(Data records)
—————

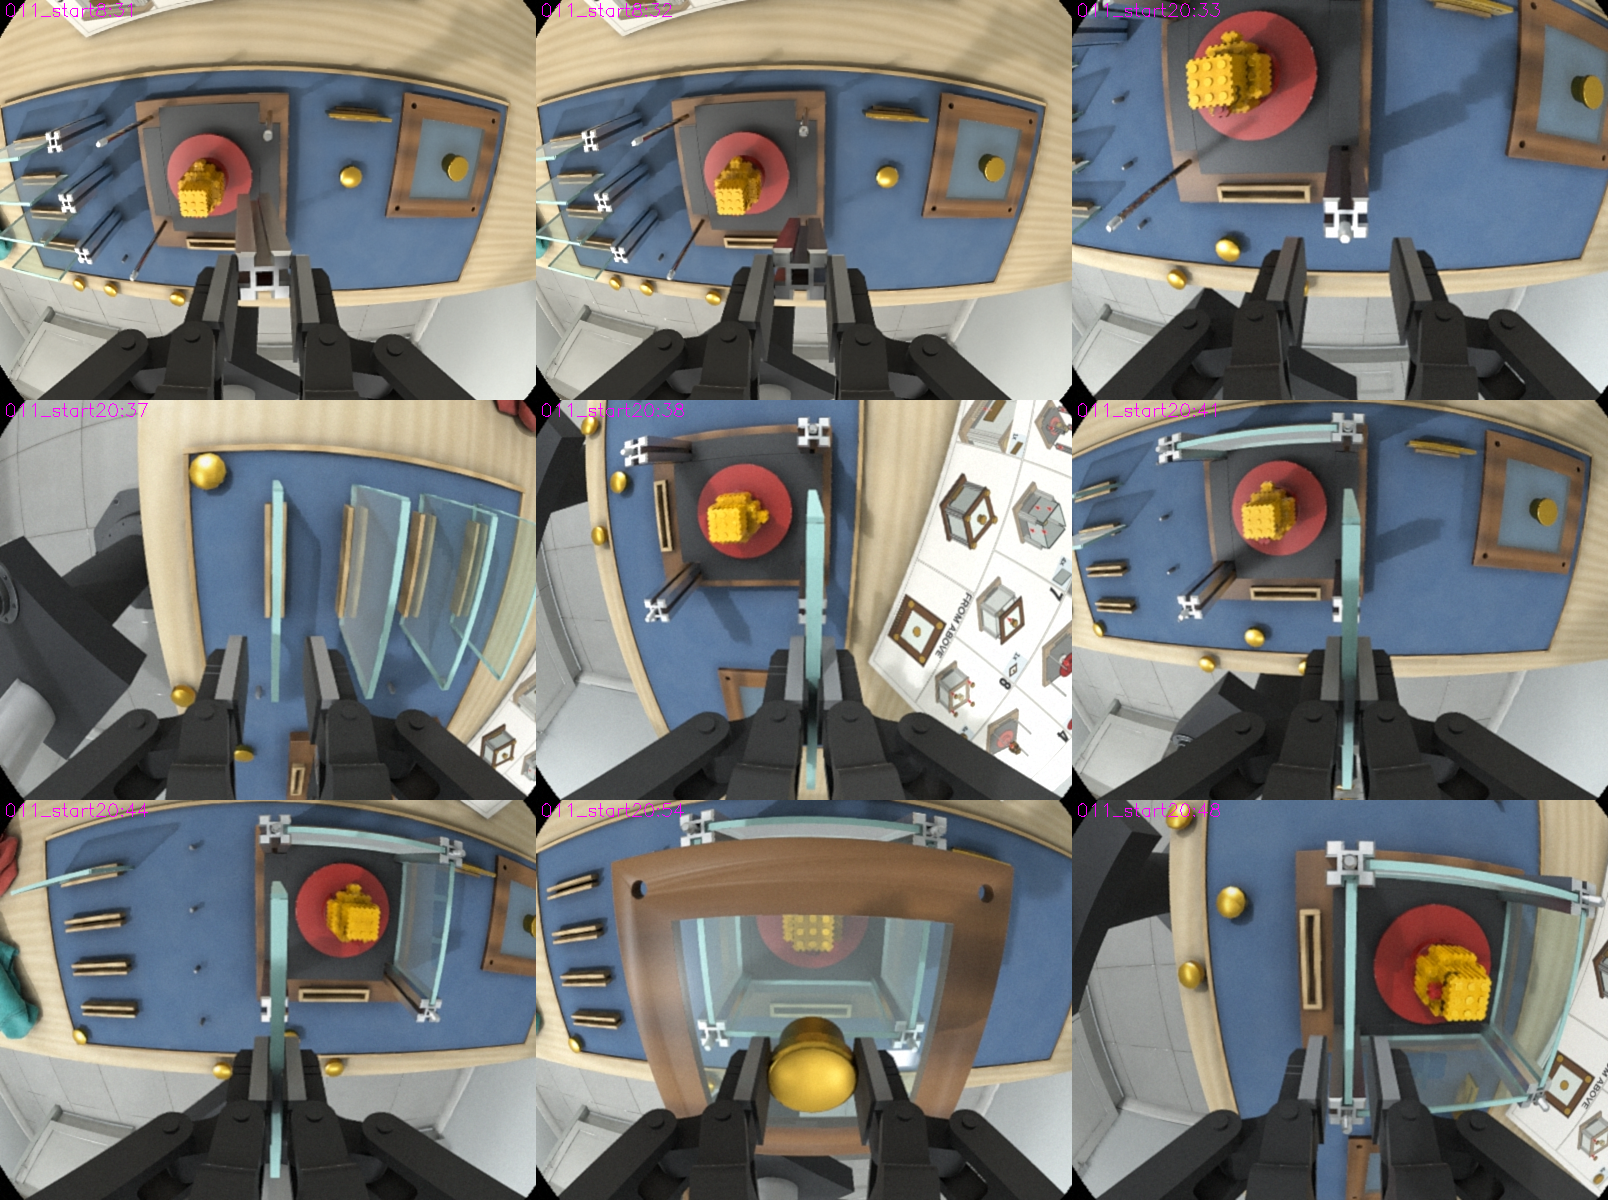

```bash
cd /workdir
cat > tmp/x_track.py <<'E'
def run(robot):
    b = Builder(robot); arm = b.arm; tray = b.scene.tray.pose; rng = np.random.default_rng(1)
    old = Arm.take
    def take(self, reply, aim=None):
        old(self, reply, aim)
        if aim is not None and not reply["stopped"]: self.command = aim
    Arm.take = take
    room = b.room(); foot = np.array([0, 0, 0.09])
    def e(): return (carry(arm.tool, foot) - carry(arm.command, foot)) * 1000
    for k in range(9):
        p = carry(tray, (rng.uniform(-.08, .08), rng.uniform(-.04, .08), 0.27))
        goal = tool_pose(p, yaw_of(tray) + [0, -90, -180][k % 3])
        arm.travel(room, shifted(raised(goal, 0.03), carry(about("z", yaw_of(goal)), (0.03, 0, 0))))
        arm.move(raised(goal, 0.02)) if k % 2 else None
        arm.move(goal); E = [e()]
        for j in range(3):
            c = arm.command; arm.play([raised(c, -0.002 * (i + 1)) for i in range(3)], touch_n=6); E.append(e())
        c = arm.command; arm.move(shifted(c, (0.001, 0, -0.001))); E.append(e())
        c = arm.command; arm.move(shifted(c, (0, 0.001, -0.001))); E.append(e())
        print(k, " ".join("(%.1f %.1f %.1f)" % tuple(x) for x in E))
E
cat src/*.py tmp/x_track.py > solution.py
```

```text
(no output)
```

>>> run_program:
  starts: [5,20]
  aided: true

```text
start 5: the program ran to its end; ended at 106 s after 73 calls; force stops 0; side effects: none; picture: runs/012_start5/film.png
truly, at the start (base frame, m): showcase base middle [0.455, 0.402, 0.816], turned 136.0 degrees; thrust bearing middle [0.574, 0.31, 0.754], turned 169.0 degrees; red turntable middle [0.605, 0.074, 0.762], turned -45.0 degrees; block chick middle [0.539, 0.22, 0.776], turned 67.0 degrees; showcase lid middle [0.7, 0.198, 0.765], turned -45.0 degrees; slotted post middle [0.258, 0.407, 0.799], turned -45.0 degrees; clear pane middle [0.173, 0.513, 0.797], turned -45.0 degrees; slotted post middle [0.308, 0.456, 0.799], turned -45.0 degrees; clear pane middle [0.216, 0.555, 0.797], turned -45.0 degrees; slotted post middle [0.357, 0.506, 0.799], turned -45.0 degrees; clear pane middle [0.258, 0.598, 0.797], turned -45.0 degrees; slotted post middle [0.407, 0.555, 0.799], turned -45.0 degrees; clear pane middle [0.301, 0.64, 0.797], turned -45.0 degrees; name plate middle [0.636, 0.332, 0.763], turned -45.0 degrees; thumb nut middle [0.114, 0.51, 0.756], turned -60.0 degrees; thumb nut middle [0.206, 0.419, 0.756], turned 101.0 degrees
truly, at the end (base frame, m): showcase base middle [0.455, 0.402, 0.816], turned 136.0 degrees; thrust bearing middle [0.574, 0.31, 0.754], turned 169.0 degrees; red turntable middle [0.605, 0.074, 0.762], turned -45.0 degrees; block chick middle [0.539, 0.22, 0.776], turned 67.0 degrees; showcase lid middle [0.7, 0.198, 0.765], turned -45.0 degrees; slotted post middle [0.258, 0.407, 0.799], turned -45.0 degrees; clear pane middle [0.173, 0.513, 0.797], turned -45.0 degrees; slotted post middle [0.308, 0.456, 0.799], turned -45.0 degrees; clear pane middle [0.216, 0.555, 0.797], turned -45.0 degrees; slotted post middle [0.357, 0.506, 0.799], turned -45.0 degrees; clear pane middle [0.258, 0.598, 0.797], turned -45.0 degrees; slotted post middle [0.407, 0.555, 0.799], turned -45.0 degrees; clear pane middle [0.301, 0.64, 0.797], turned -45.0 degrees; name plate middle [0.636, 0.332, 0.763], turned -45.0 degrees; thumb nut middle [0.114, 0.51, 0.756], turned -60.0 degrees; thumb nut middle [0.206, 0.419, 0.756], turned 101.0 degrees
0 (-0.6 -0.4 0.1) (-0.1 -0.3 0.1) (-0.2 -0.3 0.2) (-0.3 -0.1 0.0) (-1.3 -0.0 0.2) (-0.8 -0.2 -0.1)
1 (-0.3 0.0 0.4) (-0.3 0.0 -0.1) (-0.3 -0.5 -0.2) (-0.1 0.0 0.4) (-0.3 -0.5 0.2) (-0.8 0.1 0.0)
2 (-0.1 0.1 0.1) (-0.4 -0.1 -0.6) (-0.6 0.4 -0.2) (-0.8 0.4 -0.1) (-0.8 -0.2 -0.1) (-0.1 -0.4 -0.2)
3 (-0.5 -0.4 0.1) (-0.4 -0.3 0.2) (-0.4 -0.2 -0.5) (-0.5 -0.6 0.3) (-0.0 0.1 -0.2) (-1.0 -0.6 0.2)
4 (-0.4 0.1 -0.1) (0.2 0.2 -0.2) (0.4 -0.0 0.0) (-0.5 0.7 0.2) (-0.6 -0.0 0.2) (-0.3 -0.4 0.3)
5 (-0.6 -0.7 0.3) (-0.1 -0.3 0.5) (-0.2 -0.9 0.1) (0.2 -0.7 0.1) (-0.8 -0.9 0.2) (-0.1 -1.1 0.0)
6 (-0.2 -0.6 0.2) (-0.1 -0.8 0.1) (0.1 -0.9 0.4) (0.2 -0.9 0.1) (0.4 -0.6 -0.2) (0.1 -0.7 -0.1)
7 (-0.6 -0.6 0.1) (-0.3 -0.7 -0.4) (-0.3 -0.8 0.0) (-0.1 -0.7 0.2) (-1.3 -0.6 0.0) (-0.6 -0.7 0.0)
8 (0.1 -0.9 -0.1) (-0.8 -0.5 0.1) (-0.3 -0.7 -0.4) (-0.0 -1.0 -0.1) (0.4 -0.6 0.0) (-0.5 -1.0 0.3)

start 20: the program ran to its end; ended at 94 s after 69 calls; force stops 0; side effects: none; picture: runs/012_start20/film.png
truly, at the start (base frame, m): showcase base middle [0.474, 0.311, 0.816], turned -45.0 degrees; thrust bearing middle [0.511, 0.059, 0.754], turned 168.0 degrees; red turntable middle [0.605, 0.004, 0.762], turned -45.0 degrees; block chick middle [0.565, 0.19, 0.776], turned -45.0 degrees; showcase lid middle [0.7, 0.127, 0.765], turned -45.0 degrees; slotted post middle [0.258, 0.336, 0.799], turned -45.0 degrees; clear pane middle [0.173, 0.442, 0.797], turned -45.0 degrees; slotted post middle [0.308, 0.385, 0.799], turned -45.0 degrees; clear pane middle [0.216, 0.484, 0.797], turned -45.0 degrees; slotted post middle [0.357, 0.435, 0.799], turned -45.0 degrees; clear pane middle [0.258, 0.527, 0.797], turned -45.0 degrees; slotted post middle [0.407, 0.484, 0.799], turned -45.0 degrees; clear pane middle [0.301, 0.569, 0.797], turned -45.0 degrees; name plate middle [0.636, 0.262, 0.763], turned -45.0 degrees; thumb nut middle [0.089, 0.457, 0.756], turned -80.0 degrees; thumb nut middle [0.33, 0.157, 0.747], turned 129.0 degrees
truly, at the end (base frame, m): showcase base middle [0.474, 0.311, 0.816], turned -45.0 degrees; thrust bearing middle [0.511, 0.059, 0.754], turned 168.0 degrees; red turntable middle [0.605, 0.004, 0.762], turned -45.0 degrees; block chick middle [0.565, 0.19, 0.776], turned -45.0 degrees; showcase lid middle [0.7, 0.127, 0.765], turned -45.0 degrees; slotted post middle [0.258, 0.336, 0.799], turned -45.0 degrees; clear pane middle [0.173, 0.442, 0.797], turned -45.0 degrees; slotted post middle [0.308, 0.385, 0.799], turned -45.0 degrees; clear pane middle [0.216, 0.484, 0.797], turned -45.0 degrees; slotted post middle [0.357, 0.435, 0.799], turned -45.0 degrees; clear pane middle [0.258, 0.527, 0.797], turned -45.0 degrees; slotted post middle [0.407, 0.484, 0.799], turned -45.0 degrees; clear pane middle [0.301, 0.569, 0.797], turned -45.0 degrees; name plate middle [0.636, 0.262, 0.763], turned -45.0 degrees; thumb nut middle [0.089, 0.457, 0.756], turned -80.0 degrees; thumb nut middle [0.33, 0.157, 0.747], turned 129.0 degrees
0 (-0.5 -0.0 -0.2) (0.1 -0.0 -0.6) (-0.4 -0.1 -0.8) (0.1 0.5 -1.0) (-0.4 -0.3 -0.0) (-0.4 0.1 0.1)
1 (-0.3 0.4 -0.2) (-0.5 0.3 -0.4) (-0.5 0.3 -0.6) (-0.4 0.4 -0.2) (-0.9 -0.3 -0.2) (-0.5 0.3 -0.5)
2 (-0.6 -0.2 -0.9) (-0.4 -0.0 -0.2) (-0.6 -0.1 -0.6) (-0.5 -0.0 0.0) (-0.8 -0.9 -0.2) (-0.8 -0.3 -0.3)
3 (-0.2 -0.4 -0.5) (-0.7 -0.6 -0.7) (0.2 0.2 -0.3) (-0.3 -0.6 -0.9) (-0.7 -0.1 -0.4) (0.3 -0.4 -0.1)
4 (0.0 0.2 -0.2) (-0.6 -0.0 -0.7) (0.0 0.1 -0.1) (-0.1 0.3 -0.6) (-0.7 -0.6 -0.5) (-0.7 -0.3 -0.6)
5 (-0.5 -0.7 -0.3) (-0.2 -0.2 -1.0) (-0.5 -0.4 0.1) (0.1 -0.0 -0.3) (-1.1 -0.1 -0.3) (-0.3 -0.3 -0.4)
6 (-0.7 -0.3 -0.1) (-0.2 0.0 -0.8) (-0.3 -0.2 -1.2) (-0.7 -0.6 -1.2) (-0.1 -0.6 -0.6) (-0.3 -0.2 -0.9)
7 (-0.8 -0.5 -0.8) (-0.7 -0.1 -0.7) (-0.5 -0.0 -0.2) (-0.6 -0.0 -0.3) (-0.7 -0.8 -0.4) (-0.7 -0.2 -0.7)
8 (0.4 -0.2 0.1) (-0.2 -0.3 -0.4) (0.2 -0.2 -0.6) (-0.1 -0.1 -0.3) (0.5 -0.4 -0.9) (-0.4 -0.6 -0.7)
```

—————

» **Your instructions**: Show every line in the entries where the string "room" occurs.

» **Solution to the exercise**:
    room = b.room(); foot = np.array([0, 0, 0.09])
        arm.travel(room, shifted(raised(goal, 0.03), carry(about("z", yaw_of(goal)), (0.03, 0, 0))))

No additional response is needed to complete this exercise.